• September 8, 2025 /  Basics, Miscelleaneous

    By Felicia Juntunen, Director of Care Managment, at Elder Care Management in Sacramento, CA.

    Throughout this year’s series, we’ve explored many challenging conversations that aging families face. One of the most emotionally charged topics is the idea of moving an older adult from their long-time home to a new setting.

    Home represents more than a physical space- it’s a symbol of autonomy, familiarity, and comfort. For older adults, especially those who have lived in their homes for decades, the prospect of leaving can feel deeply unsettling. Recognizing and honoring these emotions is crucial to maintaining constructive and respectful conversations. Proactive discussions about the possibility of a move- before a crisis occurs- can help families prepare thoughtfully and collaboratively.

    When Is It Time to Consider a Move?

    Aging Life Care professionals often support families through transitions between home and care settings. While there’s no universally “right” time to move, several factors may signal that it’s worth exploring:

    • Health needs exceed what can be managed at home
    • Safety concerns arise due to mobility or cognitive decline
    • Isolation begins to affect the quality of life
    • Home maintenance becomes burdensome
    • Financial strain makes in-home care unsustainable

    Care managers encourage families to plan ahead by educating themselves about various care levels, associated costs, and available services. Consulting with local placement professionals can also help tailor decisions to the individual’s needs and preferences. Early education and open dialogue foster realistic expectations and informed choices- especially around finances and care requirements.

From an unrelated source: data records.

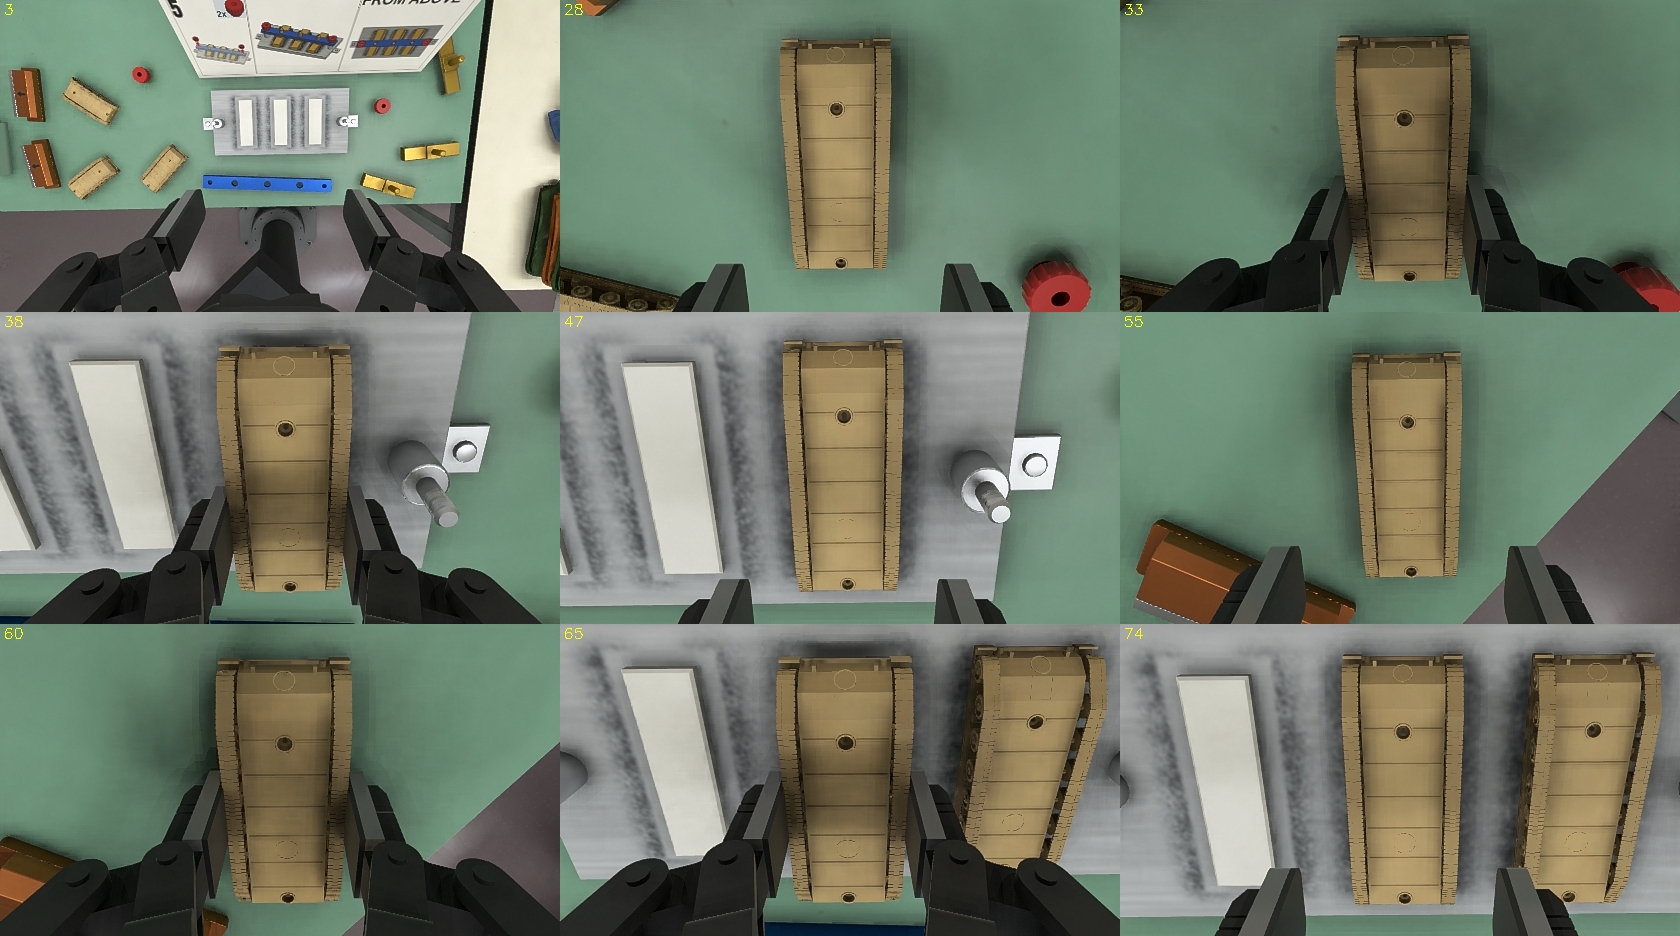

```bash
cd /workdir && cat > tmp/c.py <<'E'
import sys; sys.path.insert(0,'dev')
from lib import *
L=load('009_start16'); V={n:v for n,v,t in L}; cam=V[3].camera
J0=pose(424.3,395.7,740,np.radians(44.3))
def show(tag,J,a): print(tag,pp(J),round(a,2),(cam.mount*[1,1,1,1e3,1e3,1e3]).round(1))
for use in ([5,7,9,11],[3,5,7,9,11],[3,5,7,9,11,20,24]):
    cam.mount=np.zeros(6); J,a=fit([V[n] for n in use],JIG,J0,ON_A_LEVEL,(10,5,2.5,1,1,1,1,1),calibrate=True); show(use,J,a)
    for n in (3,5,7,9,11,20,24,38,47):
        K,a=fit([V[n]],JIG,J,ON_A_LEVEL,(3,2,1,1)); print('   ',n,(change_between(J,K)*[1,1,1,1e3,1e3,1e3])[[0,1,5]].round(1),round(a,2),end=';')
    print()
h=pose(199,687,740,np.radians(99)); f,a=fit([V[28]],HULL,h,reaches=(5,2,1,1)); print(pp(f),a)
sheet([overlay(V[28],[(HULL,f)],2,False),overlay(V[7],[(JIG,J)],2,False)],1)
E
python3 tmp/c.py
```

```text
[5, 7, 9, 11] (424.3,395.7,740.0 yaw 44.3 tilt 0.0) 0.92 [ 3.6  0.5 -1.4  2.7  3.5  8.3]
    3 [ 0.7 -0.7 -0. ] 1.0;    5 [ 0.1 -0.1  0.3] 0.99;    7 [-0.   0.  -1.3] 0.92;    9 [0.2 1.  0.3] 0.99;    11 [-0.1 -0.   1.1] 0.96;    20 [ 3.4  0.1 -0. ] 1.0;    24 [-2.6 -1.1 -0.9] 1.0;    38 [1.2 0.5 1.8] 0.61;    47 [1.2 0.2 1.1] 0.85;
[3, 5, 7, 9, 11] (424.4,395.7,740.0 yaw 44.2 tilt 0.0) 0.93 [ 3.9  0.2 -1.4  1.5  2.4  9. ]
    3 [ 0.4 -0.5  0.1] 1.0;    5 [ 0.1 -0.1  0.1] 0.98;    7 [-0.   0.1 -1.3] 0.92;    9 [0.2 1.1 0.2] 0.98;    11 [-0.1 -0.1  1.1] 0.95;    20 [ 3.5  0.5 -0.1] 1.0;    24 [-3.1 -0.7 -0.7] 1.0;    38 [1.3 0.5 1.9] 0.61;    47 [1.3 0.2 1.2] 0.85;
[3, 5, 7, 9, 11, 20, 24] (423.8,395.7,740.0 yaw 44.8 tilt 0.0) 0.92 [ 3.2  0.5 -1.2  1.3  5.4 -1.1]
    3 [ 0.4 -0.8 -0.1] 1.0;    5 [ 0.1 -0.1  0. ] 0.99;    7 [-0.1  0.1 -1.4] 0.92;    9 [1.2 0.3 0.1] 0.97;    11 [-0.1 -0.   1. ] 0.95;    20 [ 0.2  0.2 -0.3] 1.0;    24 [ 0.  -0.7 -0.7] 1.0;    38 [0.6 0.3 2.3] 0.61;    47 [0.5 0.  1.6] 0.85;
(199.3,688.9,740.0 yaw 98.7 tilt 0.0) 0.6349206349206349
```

    A Real-Life Example: Elizabeth’s Story

    Elizabeth*, a longtime Elder Care Management client, lived in her home for over 30 years. She and her husband had chosen it with the intention of aging in place. After his passing, Elizabeth continued to enjoy her independence- gardening, driving to church, and staying active in her community.

    In her mid-80s, however, her health began to decline, and maintaining the home became difficult. Her family, noticing the signs, gently initiated a conversation about assisted living. Elizabeth wasn’t ready to commit but agreed to consider it. When she stopped driving, her isolation increased, prompting deeper discussions. With the help of a care manager, Elizabeth and her family found a community that matched her lifestyle and needs. Because the conversation had started early, Elizabeth was able to participate fully in the decision-making process- preserving her autonomy and dignity.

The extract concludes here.